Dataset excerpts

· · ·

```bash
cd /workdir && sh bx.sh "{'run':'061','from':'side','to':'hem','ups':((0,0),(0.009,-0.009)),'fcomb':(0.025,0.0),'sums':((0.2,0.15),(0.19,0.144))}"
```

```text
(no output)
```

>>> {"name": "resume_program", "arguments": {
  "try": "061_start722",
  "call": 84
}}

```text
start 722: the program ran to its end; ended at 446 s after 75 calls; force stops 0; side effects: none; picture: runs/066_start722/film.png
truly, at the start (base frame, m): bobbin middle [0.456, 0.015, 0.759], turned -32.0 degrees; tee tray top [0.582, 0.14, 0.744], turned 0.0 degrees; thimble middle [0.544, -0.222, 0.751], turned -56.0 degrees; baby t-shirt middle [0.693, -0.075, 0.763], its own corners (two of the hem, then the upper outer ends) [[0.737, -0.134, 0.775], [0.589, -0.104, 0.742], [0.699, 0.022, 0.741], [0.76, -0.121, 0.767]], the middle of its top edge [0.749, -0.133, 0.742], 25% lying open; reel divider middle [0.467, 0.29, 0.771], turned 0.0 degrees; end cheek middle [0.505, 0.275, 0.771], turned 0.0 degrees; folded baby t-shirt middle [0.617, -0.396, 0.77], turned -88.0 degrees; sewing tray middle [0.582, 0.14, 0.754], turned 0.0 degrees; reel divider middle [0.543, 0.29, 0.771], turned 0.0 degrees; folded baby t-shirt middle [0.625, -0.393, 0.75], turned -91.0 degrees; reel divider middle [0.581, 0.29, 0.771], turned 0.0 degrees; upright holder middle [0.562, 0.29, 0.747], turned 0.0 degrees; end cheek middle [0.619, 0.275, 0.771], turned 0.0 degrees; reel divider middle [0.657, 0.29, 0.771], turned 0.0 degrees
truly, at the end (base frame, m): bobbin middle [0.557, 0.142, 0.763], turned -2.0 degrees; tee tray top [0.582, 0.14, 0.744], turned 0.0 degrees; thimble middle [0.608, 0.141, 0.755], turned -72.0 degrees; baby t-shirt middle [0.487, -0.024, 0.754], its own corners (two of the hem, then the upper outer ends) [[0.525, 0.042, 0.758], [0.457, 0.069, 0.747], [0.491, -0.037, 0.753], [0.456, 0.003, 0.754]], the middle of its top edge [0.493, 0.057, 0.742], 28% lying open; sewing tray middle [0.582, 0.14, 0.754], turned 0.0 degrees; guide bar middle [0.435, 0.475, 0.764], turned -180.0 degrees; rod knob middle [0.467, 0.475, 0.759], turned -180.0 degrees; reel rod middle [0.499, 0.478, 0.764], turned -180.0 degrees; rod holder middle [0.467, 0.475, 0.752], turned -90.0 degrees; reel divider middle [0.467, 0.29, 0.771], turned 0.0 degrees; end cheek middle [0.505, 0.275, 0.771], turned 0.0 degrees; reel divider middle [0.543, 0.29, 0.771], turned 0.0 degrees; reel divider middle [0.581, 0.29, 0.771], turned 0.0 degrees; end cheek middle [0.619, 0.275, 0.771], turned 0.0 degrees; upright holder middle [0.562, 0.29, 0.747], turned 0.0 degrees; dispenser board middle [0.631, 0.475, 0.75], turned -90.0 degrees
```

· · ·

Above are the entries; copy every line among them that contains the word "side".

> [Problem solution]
cd /workdir && sh bx.sh "{'run':'061','from':'side','to':'hem','ups':((0,0),(0.009,-0.009)),'fcomb':(0.025,0.0),'sums':((0.2,0.15),(0.19,0.144))}"
start 722: the program ran to its end; ended at 446 s after 75 calls; force stops 0; side effects: none; picture: runs/066_start722/film.png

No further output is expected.